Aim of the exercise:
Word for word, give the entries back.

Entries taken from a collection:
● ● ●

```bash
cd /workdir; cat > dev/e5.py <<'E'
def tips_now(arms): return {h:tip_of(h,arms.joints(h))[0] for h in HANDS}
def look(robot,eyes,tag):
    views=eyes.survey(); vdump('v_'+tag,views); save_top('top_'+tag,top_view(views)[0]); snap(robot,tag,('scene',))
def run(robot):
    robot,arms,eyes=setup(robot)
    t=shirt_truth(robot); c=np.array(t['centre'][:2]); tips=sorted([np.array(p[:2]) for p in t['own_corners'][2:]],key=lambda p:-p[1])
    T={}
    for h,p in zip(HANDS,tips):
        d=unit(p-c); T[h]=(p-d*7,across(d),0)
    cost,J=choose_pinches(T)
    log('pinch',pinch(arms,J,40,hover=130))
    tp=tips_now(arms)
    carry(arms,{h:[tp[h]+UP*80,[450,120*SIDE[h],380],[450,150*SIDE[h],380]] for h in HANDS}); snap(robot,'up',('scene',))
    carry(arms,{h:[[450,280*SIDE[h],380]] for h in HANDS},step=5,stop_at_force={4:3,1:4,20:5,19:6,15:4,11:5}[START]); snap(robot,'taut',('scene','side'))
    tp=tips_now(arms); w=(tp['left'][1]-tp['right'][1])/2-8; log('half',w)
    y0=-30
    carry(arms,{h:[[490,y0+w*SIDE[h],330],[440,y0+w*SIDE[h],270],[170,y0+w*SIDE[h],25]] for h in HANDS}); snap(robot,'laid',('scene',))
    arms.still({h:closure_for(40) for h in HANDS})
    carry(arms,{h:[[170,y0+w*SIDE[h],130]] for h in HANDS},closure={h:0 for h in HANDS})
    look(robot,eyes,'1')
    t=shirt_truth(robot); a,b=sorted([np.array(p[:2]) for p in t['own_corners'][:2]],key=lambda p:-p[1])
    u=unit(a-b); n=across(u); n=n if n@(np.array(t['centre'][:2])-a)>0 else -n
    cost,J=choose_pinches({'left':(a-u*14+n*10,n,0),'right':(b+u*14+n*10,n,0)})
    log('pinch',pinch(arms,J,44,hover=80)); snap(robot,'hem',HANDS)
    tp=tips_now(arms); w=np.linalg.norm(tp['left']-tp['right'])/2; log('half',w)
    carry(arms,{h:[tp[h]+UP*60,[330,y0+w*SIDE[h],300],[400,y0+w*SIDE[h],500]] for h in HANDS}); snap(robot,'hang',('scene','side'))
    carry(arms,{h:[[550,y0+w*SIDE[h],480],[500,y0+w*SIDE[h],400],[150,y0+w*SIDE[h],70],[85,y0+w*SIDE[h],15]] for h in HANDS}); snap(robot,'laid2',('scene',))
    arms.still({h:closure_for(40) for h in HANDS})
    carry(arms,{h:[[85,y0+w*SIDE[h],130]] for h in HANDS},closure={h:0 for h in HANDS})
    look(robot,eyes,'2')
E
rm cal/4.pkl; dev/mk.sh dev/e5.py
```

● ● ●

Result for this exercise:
```bash
cd /workdir; cat > dev/e5.py <<'E'
def tips_now(arms): return {h:tip_of(h,arms.joints(h))[0] for h in HANDS}
def look(robot,eyes,tag):
    views=eyes.survey(); vdump('v_'+tag,views); save_top('top_'+tag,top_view(views)[0]); snap(robot,tag,('scene',))
def run(robot):
    robot,arms,eyes=setup(robot)
    t=shirt_truth(robot); c=np.array(t['centre'][:2]); tips=sorted([np.array(p[:2]) for p in t['own_corners'][2:]],key=lambda p:-p[1])
    T={}
    for h,p in zip(HANDS,tips):
        d=unit(p-c); T[h]=(p-d*7,across(d),0)
    cost,J=choose_pinches(T)
    log('pinch',pinch(arms,J,40,hover=130))
    tp=tips_now(arms)
    carry(arms,{h:[tp[h]+UP*80,[450,120*SIDE[h],380],[450,150*SIDE[h],380]] for h in HANDS}); snap(robot,'up',('scene',))
    carry(arms,{h:[[450,280*SIDE[h],380]] for h in HANDS},step=5,stop_at_force={4:3,1:4,20:5,19:6,15:4,11:5}[START]); snap(robot,'taut',('scene','side'))
    tp=tips_now(arms); w=(tp['left'][1]-tp['right'][1])/2-8; log('half',w)
    y0=-30
    carry(arms,{h:[[490,y0+w*SIDE[h],330],[440,y0+w*SIDE[h],270],[170,y0+w*SIDE[h],25]] for h in HANDS}); snap(robot,'laid',('scene',))
    arms.still({h:closure_for(40) for h in HANDS})
    carry(arms,{h:[[170,y0+w*SIDE[h],130]] for h in HANDS},closure={h:0 for h in HANDS})
    look(robot,eyes,'1')
    t=shirt_truth(robot); a,b=sorted([np.array(p[:2]) for p in t['own_corners'][:2]],key=lambda p:-p[1])
    u=unit(a-b); n=across(u); n=n if n@(np.array(t['centre'][:2])-a)>0 else -n
    cost,J=choose_pinches({'left':(a-u*14+n*10,n,0),'right':(b+u*14+n*10,n,0)})
    log('pinch',pinch(arms,J,44,hover=80)); snap(robot,'hem',HANDS)
    tp=tips_now(arms); w=np.linalg.norm(tp['left']-tp['right'])/2; log('half',w)
    carry(arms,{h:[tp[h]+UP*60,[330,y0+w*SIDE[h],300],[400,y0+w*SIDE[h],500]] for h in HANDS}); snap(robot,'hang',('scene','side'))
    carry(arms,{h:[[550,y0+w*SIDE[h],480],[500,y0+w*SIDE[h],400],[150,y0+w*SIDE[h],70],[85,y0+w*SIDE[h],15]] for h in HANDS}); snap(robot,'laid2',('scene',))
    arms.still({h:closure_for(40) for h in HANDS})
    carry(arms,{h:[[85,y0+w*SIDE[h],130]] for h in HANDS},closure={h:0 for h in HANDS})
    look(robot,eyes,'2')
E
rm cal/4.pkl; dev/mk.sh dev/e5.py
```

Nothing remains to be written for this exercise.